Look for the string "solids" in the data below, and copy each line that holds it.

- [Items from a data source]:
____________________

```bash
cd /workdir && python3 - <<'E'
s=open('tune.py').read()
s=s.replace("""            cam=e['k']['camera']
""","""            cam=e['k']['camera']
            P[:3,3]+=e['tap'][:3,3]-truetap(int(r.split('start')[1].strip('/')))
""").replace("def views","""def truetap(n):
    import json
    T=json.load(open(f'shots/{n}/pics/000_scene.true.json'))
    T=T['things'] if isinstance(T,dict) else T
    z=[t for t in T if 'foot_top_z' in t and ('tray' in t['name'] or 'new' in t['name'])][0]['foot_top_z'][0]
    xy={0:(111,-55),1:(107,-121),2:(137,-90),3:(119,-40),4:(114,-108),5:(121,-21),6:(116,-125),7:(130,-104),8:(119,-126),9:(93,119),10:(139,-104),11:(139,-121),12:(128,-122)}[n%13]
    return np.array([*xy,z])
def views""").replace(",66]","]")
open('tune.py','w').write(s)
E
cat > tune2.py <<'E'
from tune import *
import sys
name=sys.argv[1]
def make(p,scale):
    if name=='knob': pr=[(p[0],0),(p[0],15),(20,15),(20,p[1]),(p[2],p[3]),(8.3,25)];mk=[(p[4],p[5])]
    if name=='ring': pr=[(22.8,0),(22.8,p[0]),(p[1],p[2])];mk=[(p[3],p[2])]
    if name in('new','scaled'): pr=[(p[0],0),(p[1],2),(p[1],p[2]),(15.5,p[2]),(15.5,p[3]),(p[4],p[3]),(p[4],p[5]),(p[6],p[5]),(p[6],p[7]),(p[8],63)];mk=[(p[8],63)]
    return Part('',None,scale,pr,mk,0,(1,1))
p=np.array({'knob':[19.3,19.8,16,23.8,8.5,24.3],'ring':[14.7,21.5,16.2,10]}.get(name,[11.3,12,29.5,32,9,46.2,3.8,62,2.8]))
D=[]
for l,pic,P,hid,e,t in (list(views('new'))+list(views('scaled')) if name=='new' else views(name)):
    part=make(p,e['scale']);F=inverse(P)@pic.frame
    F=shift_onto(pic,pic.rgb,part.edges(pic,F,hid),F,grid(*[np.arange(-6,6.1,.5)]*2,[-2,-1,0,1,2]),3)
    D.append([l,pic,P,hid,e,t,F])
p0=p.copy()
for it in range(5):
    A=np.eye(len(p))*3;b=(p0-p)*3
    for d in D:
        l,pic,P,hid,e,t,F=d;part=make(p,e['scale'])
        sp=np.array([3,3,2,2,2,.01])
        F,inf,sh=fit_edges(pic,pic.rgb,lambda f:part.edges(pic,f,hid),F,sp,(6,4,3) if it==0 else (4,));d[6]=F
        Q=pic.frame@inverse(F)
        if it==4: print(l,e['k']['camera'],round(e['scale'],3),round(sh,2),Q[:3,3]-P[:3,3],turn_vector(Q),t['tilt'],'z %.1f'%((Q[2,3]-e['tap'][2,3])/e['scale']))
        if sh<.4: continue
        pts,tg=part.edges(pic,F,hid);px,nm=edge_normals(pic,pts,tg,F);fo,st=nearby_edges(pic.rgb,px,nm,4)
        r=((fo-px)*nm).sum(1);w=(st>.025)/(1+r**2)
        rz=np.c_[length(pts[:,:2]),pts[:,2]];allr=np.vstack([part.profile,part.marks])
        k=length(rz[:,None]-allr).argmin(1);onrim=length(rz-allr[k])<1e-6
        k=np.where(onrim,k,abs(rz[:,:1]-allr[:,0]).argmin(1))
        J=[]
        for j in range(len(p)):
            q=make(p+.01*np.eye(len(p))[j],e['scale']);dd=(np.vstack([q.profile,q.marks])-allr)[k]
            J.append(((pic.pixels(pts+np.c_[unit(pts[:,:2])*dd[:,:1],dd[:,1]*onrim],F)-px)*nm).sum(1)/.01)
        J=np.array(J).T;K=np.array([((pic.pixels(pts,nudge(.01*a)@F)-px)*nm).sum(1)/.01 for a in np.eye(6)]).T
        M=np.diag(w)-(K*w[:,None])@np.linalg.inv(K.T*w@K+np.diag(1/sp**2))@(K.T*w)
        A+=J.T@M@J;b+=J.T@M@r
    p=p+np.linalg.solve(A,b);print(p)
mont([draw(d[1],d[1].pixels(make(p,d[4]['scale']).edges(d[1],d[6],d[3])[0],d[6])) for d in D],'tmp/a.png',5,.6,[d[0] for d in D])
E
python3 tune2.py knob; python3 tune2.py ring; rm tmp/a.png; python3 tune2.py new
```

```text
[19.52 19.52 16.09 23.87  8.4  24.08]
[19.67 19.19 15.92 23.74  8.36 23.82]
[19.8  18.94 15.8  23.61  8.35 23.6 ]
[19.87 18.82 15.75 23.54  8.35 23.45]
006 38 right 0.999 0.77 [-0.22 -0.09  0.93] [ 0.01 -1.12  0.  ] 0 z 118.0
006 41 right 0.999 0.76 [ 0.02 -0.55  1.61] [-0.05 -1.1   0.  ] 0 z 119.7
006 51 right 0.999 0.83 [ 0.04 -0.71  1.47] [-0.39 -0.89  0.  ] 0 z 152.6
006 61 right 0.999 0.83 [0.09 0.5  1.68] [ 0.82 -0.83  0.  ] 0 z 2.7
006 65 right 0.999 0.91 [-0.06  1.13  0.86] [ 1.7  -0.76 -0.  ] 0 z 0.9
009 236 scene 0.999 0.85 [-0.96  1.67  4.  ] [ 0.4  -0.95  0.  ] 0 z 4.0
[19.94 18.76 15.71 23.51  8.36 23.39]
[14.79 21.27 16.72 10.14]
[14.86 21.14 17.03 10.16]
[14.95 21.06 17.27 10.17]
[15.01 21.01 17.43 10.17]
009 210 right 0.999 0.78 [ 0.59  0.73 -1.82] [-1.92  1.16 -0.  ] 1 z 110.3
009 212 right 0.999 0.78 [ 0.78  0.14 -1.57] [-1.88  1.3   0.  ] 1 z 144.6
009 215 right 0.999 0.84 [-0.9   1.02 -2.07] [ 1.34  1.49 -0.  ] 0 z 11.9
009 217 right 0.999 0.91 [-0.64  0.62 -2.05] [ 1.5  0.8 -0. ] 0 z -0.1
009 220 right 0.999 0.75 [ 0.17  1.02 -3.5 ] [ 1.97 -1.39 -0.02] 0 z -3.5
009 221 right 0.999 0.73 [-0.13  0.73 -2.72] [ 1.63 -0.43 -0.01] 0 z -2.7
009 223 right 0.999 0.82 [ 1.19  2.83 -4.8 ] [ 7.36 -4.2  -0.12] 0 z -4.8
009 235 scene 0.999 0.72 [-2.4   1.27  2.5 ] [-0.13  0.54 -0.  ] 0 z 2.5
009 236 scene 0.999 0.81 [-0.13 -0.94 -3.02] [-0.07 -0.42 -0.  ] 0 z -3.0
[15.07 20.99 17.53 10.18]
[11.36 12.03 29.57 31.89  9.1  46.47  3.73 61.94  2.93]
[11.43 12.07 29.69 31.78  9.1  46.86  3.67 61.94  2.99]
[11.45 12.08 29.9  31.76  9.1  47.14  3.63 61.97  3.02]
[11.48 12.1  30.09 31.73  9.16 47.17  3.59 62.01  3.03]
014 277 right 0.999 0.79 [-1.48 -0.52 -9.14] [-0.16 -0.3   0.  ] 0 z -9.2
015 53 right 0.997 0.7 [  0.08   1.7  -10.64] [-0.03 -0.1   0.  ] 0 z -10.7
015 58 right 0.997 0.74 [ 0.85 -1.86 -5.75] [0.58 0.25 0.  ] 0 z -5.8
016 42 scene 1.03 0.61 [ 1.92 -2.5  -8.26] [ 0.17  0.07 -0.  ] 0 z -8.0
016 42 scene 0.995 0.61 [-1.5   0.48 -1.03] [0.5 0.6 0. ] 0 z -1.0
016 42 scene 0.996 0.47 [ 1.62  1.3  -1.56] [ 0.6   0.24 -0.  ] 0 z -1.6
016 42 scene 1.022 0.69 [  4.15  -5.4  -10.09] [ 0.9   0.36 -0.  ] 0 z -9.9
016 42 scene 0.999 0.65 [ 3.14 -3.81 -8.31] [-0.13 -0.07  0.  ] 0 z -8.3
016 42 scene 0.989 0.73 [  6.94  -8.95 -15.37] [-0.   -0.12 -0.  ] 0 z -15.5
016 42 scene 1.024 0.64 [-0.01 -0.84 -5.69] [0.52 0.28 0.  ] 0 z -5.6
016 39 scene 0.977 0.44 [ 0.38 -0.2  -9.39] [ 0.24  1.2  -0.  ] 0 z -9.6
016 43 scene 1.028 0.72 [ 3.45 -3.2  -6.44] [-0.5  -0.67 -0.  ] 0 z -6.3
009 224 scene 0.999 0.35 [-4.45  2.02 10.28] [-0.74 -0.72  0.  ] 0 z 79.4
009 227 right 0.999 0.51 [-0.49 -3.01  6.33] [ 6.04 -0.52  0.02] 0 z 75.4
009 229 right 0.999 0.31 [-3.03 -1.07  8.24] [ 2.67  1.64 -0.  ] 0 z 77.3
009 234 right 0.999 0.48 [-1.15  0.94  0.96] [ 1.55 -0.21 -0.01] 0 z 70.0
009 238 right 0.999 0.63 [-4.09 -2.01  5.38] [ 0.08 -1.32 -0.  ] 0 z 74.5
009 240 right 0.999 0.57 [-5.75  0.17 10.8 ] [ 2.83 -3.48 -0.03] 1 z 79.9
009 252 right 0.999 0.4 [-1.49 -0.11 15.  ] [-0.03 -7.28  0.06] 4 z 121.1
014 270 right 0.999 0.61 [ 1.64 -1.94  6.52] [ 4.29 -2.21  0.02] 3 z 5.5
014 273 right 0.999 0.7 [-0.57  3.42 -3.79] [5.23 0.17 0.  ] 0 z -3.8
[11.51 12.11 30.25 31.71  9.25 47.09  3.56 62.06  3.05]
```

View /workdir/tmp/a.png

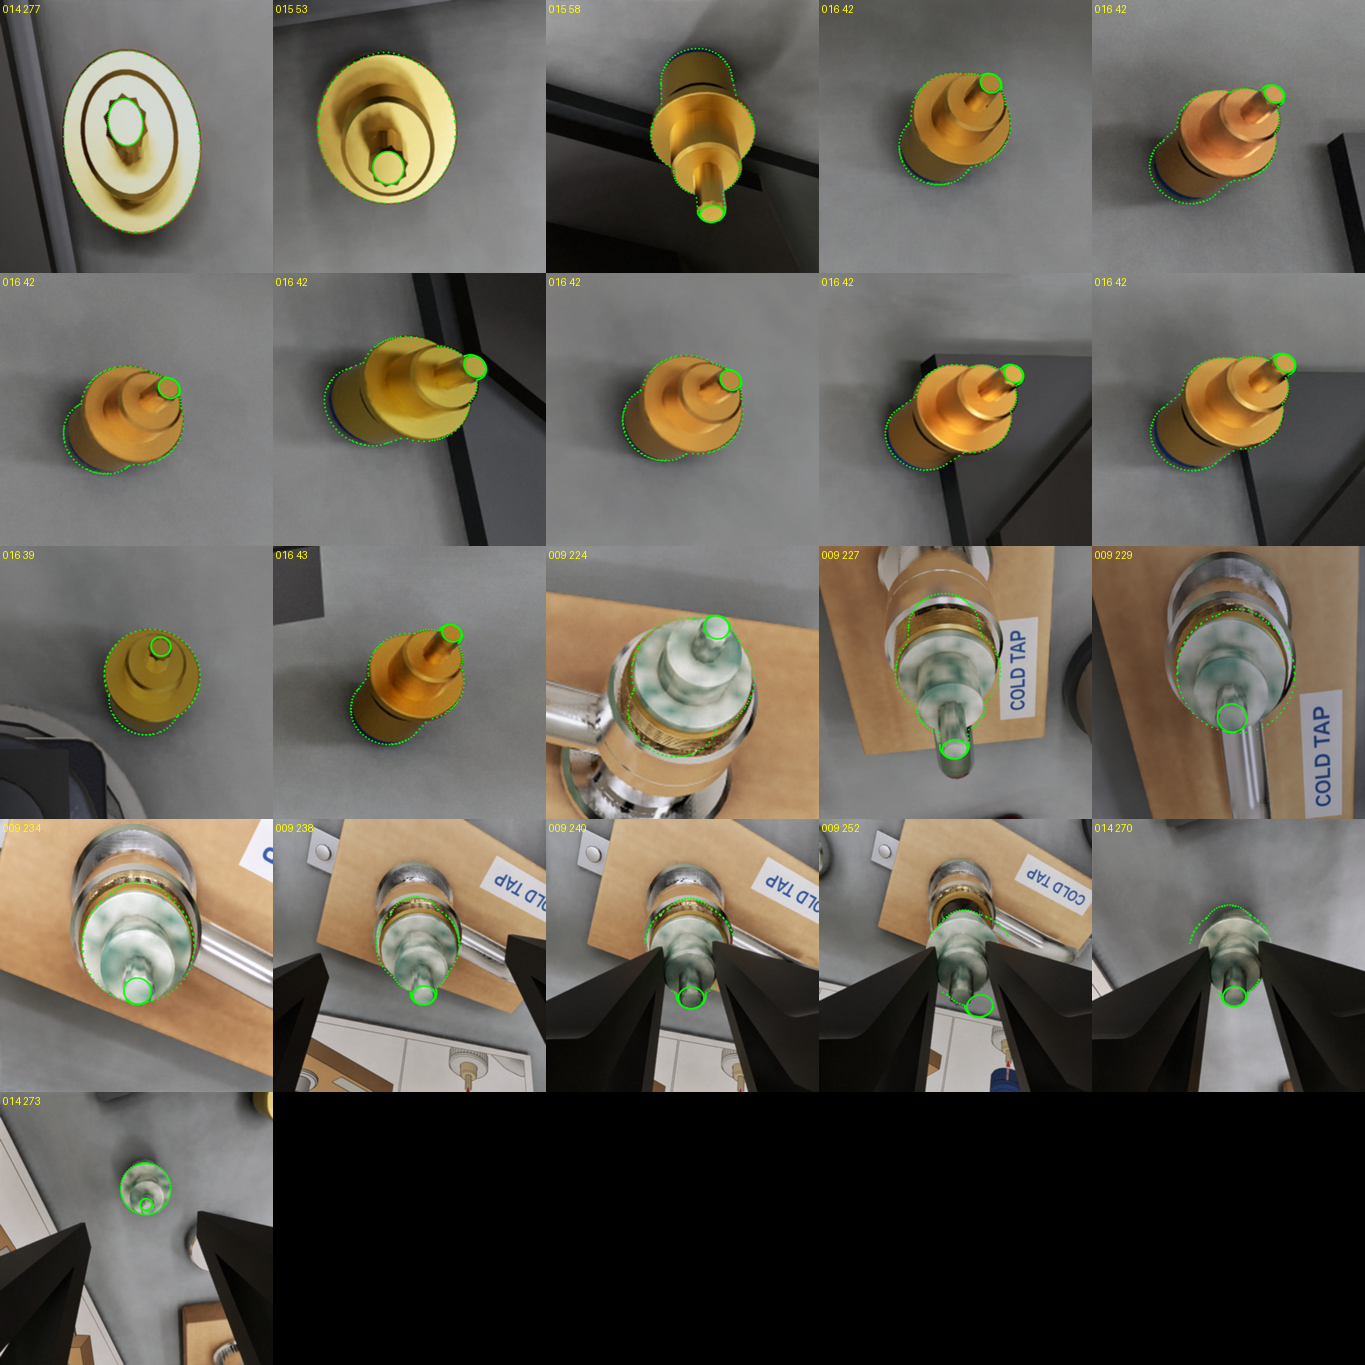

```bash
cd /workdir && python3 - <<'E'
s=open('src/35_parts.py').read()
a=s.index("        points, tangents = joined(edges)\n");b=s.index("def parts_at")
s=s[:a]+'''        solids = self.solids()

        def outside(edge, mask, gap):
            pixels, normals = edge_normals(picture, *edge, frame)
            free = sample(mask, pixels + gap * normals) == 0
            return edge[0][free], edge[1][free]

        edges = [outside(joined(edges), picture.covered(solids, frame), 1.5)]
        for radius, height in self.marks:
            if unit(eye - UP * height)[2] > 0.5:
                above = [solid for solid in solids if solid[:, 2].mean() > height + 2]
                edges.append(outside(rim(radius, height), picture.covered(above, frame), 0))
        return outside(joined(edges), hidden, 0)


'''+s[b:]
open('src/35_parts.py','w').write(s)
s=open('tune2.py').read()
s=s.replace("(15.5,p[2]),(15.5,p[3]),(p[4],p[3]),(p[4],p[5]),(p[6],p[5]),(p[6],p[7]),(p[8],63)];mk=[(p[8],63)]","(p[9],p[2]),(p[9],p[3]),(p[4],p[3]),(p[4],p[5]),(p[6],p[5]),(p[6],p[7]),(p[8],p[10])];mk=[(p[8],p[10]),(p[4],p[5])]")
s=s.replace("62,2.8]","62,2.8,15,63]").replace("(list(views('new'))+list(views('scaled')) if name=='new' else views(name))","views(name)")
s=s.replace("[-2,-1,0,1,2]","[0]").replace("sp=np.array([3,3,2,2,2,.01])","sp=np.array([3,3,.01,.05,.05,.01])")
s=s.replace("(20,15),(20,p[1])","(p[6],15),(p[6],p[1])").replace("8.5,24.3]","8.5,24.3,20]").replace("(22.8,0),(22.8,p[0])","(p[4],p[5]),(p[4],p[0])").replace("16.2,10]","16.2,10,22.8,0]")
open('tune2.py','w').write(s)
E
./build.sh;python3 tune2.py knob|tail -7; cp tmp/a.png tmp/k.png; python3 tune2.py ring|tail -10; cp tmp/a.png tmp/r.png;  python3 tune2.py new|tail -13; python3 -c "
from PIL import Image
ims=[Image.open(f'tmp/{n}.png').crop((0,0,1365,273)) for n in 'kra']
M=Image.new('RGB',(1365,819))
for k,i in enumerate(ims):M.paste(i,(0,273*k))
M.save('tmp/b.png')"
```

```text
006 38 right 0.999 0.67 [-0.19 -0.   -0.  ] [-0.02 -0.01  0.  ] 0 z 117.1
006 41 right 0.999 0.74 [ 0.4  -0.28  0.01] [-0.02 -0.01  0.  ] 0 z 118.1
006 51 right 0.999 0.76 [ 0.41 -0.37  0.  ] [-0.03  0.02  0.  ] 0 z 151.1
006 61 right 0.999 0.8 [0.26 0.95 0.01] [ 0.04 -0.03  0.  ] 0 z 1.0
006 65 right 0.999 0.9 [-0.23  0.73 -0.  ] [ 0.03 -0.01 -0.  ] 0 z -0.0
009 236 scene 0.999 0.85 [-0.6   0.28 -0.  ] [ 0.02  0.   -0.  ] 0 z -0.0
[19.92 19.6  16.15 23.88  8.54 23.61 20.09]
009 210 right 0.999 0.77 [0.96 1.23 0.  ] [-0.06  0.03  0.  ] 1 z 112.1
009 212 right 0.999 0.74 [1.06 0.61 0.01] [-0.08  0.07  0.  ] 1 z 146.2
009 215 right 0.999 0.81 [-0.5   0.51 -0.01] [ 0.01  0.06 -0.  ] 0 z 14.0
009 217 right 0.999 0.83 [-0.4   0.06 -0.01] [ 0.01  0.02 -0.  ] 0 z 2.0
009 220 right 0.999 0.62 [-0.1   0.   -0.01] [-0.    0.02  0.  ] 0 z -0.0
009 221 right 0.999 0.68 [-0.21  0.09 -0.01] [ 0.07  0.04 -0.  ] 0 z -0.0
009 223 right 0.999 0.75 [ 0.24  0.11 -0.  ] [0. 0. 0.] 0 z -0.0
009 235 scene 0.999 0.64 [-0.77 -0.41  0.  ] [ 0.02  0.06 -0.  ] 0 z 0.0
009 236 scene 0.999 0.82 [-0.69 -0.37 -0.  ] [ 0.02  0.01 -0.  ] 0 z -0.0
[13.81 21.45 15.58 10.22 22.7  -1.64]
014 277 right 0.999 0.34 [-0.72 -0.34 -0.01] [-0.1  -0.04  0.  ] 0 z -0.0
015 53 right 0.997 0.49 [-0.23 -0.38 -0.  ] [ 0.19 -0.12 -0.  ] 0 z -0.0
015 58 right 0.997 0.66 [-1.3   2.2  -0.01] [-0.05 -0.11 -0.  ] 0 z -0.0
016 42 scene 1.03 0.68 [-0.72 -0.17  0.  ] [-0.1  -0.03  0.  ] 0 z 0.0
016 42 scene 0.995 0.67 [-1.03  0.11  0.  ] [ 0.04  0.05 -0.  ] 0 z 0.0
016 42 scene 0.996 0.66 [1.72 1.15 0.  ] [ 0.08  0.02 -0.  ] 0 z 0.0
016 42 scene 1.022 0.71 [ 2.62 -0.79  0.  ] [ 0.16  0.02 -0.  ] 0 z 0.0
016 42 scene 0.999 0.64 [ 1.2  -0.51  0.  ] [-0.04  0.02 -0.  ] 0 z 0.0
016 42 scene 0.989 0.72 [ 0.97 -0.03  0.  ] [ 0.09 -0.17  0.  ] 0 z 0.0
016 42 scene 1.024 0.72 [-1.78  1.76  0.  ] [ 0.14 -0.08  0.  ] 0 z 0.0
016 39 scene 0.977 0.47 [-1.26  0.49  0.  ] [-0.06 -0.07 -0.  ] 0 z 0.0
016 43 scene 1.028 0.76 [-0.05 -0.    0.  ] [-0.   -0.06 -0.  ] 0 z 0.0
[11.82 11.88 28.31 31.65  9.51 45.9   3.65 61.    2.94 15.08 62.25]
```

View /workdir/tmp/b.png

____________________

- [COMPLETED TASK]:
s=s[:a]+'''        solids = self.solids()
        edges = [outside(joined(edges), picture.covered(solids, frame), 1.5)]
                above = [solid for solid in solids if solid[:, 2].mean() > height + 2]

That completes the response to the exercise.